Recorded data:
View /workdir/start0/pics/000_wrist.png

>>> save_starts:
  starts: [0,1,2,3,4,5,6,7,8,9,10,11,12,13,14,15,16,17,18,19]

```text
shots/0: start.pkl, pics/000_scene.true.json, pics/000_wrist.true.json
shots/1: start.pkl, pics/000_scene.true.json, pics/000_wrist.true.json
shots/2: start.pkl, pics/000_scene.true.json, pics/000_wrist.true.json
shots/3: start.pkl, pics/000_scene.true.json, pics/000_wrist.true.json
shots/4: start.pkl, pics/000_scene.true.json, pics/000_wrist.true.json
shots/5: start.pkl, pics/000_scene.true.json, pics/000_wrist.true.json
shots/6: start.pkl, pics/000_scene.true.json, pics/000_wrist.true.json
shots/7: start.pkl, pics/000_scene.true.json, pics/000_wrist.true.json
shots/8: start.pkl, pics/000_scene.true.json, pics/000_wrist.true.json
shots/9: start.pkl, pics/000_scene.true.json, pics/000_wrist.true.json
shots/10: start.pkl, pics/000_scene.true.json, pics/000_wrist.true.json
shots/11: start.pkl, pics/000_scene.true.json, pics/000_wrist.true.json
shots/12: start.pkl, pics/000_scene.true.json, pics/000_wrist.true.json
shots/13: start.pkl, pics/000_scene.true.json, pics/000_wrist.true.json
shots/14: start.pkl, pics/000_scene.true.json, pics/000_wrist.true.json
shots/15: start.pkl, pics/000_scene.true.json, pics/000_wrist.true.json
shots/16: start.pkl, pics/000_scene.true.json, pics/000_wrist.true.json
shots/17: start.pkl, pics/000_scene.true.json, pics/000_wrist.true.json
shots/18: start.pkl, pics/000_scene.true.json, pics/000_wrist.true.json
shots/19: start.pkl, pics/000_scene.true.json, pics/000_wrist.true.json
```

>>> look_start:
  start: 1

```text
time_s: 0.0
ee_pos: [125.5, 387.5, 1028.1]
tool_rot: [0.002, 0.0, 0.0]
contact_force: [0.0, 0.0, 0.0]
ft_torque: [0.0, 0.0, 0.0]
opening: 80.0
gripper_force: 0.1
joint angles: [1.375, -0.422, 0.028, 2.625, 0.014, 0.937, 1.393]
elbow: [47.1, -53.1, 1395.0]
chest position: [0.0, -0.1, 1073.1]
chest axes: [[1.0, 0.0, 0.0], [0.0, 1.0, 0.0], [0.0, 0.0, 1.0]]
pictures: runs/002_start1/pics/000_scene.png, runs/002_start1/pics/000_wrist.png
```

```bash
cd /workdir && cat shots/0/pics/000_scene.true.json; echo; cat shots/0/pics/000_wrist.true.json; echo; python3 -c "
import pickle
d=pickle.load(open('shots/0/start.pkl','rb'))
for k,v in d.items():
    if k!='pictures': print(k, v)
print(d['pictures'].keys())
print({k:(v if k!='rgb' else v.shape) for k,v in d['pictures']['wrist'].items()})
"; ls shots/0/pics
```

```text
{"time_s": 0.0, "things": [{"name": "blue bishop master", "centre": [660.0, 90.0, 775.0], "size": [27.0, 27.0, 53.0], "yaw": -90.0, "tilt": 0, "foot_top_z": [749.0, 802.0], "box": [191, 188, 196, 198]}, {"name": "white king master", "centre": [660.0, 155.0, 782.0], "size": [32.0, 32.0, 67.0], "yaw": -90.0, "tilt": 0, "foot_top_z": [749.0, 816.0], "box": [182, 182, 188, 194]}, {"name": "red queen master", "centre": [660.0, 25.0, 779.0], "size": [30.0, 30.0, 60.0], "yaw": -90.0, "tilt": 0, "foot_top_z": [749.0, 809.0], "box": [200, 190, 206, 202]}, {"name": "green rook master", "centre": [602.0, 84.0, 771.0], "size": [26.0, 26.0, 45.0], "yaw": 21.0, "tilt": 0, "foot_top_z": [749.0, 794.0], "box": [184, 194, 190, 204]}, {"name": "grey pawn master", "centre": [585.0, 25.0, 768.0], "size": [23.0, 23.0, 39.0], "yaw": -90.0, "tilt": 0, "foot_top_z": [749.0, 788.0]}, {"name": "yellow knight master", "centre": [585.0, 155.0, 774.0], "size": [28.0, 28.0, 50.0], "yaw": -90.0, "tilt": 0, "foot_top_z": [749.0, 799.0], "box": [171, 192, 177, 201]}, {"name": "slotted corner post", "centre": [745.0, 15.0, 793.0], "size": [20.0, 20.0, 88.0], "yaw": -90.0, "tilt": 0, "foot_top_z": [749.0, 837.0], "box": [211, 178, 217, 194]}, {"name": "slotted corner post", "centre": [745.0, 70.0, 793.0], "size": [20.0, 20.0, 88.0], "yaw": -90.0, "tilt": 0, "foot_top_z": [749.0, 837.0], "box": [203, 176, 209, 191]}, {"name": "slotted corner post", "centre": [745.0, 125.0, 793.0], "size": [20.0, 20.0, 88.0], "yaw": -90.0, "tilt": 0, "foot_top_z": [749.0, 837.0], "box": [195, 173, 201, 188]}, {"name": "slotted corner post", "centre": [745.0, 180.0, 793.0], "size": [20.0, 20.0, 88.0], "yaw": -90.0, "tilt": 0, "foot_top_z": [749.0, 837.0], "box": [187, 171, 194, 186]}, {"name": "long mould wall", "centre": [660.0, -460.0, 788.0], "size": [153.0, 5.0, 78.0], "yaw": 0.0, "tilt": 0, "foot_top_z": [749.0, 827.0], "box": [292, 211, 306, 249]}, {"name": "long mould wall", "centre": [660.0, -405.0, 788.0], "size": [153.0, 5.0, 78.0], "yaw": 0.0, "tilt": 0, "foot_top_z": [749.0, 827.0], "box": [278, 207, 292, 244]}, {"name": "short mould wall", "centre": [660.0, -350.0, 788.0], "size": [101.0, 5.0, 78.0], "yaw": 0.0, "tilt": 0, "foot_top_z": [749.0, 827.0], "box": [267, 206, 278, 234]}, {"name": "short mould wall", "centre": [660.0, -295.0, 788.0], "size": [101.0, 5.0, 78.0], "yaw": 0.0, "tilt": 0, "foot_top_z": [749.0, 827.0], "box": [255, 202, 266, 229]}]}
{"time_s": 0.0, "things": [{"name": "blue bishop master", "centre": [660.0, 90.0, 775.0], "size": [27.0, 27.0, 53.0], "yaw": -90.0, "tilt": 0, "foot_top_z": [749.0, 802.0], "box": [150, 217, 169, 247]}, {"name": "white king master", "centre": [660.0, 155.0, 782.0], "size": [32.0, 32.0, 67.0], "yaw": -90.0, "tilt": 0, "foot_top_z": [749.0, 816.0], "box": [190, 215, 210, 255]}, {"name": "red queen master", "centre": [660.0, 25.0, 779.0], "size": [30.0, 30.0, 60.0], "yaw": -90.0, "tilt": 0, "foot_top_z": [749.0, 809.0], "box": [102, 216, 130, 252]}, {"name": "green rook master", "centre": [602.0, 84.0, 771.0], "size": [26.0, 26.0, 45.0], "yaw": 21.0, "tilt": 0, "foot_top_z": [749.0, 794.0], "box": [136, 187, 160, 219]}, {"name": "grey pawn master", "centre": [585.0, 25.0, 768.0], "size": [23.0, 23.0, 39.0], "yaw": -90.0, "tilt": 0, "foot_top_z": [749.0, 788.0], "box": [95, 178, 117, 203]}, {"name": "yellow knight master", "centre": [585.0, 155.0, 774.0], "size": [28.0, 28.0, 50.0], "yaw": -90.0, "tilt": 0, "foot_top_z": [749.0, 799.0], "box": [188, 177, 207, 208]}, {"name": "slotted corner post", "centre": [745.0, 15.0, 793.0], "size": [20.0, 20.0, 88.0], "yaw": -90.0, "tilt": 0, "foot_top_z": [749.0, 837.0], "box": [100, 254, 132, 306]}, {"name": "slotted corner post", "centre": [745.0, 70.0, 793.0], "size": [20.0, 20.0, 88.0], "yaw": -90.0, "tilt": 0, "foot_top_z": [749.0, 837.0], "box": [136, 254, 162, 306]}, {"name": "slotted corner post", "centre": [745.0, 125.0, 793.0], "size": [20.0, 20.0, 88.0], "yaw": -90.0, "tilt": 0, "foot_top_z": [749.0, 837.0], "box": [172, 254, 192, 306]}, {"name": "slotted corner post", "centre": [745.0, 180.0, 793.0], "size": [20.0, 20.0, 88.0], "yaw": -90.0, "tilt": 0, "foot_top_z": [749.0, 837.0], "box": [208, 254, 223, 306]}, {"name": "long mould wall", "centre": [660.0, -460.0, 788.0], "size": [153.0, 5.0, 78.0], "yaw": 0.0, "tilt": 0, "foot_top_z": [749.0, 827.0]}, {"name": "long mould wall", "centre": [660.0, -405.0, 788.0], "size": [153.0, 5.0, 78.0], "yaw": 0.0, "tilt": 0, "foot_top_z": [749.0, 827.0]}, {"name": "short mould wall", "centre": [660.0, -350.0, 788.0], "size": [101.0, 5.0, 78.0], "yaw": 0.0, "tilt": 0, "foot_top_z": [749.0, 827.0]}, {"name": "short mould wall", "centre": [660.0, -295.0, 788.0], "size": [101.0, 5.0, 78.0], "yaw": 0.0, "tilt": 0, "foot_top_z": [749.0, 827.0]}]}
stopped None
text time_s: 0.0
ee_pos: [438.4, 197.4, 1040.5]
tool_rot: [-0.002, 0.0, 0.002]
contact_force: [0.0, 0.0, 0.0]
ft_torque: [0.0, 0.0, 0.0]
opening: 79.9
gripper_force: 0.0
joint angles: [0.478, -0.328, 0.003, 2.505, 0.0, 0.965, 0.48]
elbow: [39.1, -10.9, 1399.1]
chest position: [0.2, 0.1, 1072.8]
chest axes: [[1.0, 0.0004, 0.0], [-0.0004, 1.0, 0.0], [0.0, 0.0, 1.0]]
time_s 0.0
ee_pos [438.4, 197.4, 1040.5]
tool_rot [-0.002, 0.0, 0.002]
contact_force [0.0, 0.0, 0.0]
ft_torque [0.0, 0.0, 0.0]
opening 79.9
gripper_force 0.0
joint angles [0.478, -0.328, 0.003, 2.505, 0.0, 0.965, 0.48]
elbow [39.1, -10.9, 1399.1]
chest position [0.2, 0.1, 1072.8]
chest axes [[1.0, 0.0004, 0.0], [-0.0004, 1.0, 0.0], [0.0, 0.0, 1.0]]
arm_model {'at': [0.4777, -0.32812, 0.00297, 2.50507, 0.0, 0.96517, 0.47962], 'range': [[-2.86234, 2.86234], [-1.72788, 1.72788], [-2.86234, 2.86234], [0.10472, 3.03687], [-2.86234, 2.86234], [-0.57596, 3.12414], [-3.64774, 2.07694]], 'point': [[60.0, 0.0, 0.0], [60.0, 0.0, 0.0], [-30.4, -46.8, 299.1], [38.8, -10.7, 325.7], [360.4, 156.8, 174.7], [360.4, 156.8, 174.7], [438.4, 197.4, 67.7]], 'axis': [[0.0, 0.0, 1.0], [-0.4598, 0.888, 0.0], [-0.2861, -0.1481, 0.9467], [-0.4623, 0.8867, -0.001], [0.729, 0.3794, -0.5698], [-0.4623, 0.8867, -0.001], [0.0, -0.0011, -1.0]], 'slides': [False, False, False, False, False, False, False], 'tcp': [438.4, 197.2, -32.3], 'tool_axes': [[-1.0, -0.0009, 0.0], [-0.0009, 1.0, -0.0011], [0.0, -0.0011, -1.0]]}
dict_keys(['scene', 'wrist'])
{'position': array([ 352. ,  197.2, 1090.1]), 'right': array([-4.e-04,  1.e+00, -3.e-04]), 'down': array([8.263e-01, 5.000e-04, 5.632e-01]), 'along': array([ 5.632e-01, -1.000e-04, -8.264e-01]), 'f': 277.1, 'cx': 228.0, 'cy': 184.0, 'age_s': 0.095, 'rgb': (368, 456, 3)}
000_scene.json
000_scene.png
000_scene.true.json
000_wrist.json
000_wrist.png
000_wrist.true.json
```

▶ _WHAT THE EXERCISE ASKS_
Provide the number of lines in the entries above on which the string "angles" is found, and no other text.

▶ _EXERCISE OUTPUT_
3